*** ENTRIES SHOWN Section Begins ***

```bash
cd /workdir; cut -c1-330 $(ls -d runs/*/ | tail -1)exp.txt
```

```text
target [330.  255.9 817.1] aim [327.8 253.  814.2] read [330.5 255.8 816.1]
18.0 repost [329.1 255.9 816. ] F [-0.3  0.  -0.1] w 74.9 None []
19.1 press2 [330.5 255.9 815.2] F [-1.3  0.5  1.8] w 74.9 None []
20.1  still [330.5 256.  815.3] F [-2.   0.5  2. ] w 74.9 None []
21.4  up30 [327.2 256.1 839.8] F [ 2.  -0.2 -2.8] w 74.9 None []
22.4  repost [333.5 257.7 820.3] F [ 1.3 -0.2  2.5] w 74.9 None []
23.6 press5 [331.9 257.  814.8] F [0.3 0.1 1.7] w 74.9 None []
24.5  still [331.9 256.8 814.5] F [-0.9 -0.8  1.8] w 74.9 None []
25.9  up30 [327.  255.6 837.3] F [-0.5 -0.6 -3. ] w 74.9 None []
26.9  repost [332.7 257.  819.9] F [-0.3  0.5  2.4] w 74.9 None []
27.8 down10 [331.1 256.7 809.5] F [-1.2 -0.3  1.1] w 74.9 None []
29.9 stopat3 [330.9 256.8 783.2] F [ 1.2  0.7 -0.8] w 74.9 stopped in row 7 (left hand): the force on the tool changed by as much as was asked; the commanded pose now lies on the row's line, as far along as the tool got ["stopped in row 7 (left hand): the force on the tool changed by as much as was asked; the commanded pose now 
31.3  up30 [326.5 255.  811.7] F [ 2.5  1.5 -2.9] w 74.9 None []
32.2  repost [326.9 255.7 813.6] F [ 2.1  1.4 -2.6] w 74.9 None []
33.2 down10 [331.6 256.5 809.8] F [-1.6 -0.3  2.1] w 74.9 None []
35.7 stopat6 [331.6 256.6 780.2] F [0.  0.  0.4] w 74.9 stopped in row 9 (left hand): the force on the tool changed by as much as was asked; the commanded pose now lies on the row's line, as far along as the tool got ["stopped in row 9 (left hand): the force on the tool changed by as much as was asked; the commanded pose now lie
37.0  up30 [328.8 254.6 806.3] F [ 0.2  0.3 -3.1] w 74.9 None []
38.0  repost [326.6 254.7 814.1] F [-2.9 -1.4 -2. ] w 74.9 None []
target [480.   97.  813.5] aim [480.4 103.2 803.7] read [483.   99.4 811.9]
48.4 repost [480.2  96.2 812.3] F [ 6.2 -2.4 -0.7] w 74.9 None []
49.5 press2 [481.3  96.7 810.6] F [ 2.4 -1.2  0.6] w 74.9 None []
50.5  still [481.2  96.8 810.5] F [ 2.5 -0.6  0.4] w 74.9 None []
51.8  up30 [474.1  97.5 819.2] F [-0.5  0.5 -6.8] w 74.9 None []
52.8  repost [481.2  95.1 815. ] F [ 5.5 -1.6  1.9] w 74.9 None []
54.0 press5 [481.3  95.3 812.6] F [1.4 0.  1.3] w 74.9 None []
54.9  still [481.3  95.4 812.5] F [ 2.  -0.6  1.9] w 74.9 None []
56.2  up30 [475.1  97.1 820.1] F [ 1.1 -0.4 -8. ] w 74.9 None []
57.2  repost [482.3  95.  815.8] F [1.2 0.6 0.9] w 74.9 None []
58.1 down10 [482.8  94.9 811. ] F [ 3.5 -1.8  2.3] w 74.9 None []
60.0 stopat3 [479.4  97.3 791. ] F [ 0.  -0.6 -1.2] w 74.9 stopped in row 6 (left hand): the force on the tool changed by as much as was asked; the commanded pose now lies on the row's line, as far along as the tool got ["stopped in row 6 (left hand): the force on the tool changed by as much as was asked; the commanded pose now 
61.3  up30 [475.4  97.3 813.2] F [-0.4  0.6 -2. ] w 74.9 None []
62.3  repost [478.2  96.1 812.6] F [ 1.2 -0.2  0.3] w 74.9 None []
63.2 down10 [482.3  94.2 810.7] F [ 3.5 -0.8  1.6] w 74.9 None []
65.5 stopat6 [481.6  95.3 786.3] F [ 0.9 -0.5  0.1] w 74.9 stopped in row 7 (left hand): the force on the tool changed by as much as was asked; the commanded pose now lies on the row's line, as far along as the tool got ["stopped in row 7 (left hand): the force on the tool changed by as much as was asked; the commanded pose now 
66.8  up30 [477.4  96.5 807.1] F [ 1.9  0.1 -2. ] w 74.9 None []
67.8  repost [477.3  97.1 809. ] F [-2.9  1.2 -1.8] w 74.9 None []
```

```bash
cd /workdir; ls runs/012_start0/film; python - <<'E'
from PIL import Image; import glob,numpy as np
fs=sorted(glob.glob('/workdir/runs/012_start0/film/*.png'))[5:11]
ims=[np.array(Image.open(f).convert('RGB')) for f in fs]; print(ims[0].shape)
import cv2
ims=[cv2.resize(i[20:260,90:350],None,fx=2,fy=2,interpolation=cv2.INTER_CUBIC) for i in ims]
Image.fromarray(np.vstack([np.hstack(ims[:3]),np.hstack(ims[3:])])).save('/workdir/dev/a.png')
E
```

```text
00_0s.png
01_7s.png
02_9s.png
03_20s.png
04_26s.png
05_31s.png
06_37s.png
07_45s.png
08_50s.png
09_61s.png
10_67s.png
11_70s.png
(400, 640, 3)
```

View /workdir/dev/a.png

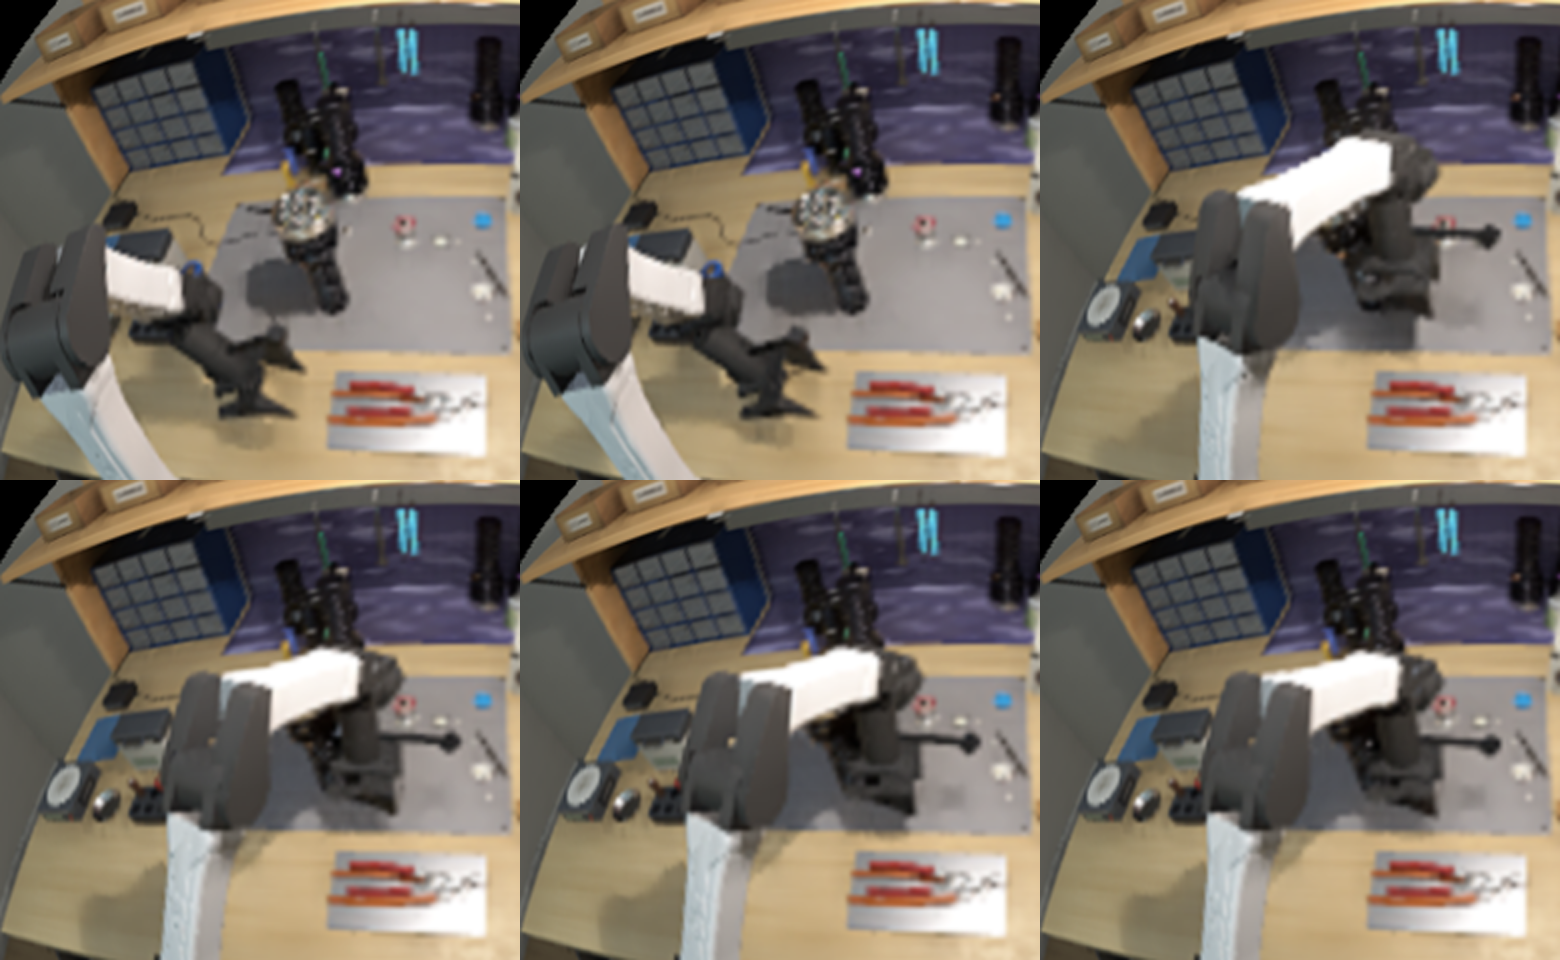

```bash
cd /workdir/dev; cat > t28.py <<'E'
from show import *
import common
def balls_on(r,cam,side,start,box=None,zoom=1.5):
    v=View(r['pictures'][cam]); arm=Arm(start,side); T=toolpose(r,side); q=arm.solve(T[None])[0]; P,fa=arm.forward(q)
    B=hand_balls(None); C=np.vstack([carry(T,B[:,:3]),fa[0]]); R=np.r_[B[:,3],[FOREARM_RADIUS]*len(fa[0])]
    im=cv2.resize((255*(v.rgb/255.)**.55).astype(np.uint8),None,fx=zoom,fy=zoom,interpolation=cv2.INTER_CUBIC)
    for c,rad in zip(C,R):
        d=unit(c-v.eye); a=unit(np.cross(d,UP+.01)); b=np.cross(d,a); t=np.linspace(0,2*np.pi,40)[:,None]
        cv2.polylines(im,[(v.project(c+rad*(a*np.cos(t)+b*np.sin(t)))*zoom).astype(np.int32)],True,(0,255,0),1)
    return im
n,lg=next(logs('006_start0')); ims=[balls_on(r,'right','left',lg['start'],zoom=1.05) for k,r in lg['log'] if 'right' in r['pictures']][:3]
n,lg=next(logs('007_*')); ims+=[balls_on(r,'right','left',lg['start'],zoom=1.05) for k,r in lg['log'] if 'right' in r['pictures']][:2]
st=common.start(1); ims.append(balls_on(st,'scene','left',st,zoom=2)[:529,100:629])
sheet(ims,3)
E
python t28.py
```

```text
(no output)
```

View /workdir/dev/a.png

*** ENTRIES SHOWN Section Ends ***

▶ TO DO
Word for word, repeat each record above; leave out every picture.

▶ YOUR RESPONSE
```bash
cd /workdir; cut -c1-330 $(ls -d runs/*/ | tail -1)exp.txt
```

```text
target [330.  255.9 817.1] aim [327.8 253.  814.2] read [330.5 255.8 816.1]
18.0 repost [329.1 255.9 816. ] F [-0.3  0.  -0.1] w 74.9 None []
19.1 press2 [330.5 255.9 815.2] F [-1.3  0.5  1.8] w 74.9 None []
20.1  still [330.5 256.  815.3] F [-2.   0.5  2. ] w 74.9 None []
21.4  up30 [327.2 256.1 839.8] F [ 2.  -0.2 -2.8] w 74.9 None []
22.4  repost [333.5 257.7 820.3] F [ 1.3 -0.2  2.5] w 74.9 None []
23.6 press5 [331.9 257.  814.8] F [0.3 0.1 1.7] w 74.9 None []
24.5  still [331.9 256.8 814.5] F [-0.9 -0.8  1.8] w 74.9 None []
25.9  up30 [327.  255.6 837.3] F [-0.5 -0.6 -3. ] w 74.9 None []
26.9  repost [332.7 257.  819.9] F [-0.3  0.5  2.4] w 74.9 None []
27.8 down10 [331.1 256.7 809.5] F [-1.2 -0.3  1.1] w 74.9 None []
29.9 stopat3 [330.9 256.8 783.2] F [ 1.2  0.7 -0.8] w 74.9 stopped in row 7 (left hand): the force on the tool changed by as much as was asked; the commanded pose now lies on the row's line, as far along as the tool got ["stopped in row 7 (left hand): the force on the tool changed by as much as was asked; the commanded pose now 
31.3  up30 [326.5 255.  811.7] F [ 2.5  1.5 -2.9] w 74.9 None []
32.2  repost [326.9 255.7 813.6] F [ 2.1  1.4 -2.6] w 74.9 None []
33.2 down10 [331.6 256.5 809.8] F [-1.6 -0.3  2.1] w 74.9 None []
35.7 stopat6 [331.6 256.6 780.2] F [0.  0.  0.4] w 74.9 stopped in row 9 (left hand): the force on the tool changed by as much as was asked; the commanded pose now lies on the row's line, as far along as the tool got ["stopped in row 9 (left hand): the force on the tool changed by as much as was asked; the commanded pose now lie
37.0  up30 [328.8 254.6 806.3] F [ 0.2  0.3 -3.1] w 74.9 None []
38.0  repost [326.6 254.7 814.1] F [-2.9 -1.4 -2. ] w 74.9 None []
target [480.   97.  813.5] aim [480.4 103.2 803.7] read [483.   99.4 811.9]
48.4 repost [480.2  96.2 812.3] F [ 6.2 -2.4 -0.7] w 74.9 None []
49.5 press2 [481.3  96.7 810.6] F [ 2.4 -1.2  0.6] w 74.9 None []
50.5  still [481.2  96.8 810.5] F [ 2.5 -0.6  0.4] w 74.9 None []
51.8  up30 [474.1  97.5 819.2] F [-0.5  0.5 -6.8] w 74.9 None []
52.8  repost [481.2  95.1 815. ] F [ 5.5 -1.6  1.9] w 74.9 None []
54.0 press5 [481.3  95.3 812.6] F [1.4 0.  1.3] w 74.9 None []
54.9  still [481.3  95.4 812.5] F [ 2.  -0.6  1.9] w 74.9 None []
56.2  up30 [475.1  97.1 820.1] F [ 1.1 -0.4 -8. ] w 74.9 None []
57.2  repost [482.3  95.  815.8] F [1.2 0.6 0.9] w 74.9 None []
58.1 down10 [482.8  94.9 811. ] F [ 3.5 -1.8  2.3] w 74.9 None []
60.0 stopat3 [479.4  97.3 791. ] F [ 0.  -0.6 -1.2] w 74.9 stopped in row 6 (left hand): the force on the tool changed by as much as was asked; the commanded pose now lies on the row's line, as far along as the tool got ["stopped in row 6 (left hand): the force on the tool changed by as much as was asked; the commanded pose now 
61.3  up30 [475.4  97.3 813.2] F [-0.4  0.6 -2. ] w 74.9 None []
62.3  repost [478.2  96.1 812.6] F [ 1.2 -0.2  0.3] w 74.9 None []
63.2 down10 [482.3  94.2 810.7] F [ 3.5 -0.8  1.6] w 74.9 None []
65.5 stopat6 [481.6  95.3 786.3] F [ 0.9 -0.5  0.1] w 74.9 stopped in row 7 (left hand): the force on the tool changed by as much as was asked; the commanded pose now lies on the row's line, as far along as the tool got ["stopped in row 7 (left hand): the force on the tool changed by as much as was asked; the commanded pose now 
66.8  up30 [477.4  96.5 807.1] F [ 1.9  0.1 -2. ] w 74.9 None []
67.8  repost [477.3  97.1 809. ] F [-2.9  1.2 -1.8] w 74.9 None []
```

```bash
cd /workdir; ls runs/012_start0/film; python - <<'E'
from PIL import Image; import glob,numpy as np
fs=sorted(glob.glob('/workdir/runs/012_start0/film/*.png'))[5:11]
ims=[np.array(Image.open(f).convert('RGB')) for f in fs]; print(ims[0].shape)
import cv2
ims=[cv2.resize(i[20:260,90:350],None,fx=2,fy=2,interpolation=cv2.INTER_CUBIC) for i in ims]
Image.fromarray(np.vstack([np.hstack(ims[:3]),np.hstack(ims[3:])])).save('/workdir/dev/a.png')
E
```

```text
00_0s.png
01_7s.png
02_9s.png
03_20s.png
04_26s.png
05_31s.png
06_37s.png
07_45s.png
08_50s.png
09_61s.png
10_67s.png
11_70s.png
(400, 640, 3)
```

View /workdir/dev/a.png


```bash
cd /workdir/dev; cat > t28.py <<'E'
from show import *
import common
def balls_on(r,cam,side,start,box=None,zoom=1.5):
    v=View(r['pictures'][cam]); arm=Arm(start,side); T=toolpose(r,side); q=arm.solve(T[None])[0]; P,fa=arm.forward(q)
    B=hand_balls(None); C=np.vstack([carry(T,B[:,:3]),fa[0]]); R=np.r_[B[:,3],[FOREARM_RADIUS]*len(fa[0])]
    im=cv2.resize((255*(v.rgb/255.)**.55).astype(np.uint8),None,fx=zoom,fy=zoom,interpolation=cv2.INTER_CUBIC)
    for c,rad in zip(C,R):
        d=unit(c-v.eye); a=unit(np.cross(d,UP+.01)); b=np.cross(d,a); t=np.linspace(0,2*np.pi,40)[:,None]
        cv2.polylines(im,[(v.project(c+rad*(a*np.cos(t)+b*np.sin(t)))*zoom).astype(np.int32)],True,(0,255,0),1)
    return im
n,lg=next(logs('006_start0')); ims=[balls_on(r,'right','left',lg['start'],zoom=1.05) for k,r in lg['log'] if 'right' in r['pictures']][:3]
n,lg=next(logs('007_*')); ims+=[balls_on(r,'right','left',lg['start'],zoom=1.05) for k,r in lg['log'] if 'right' in r['pictures']][:2]
st=common.start(1); ims.append(balls_on(st,'scene','left',st,zoom=2)[:529,100:629])
sheet(ims,3)
E
python t28.py
```

```text
(no output)
```

View /workdir/dev/a.png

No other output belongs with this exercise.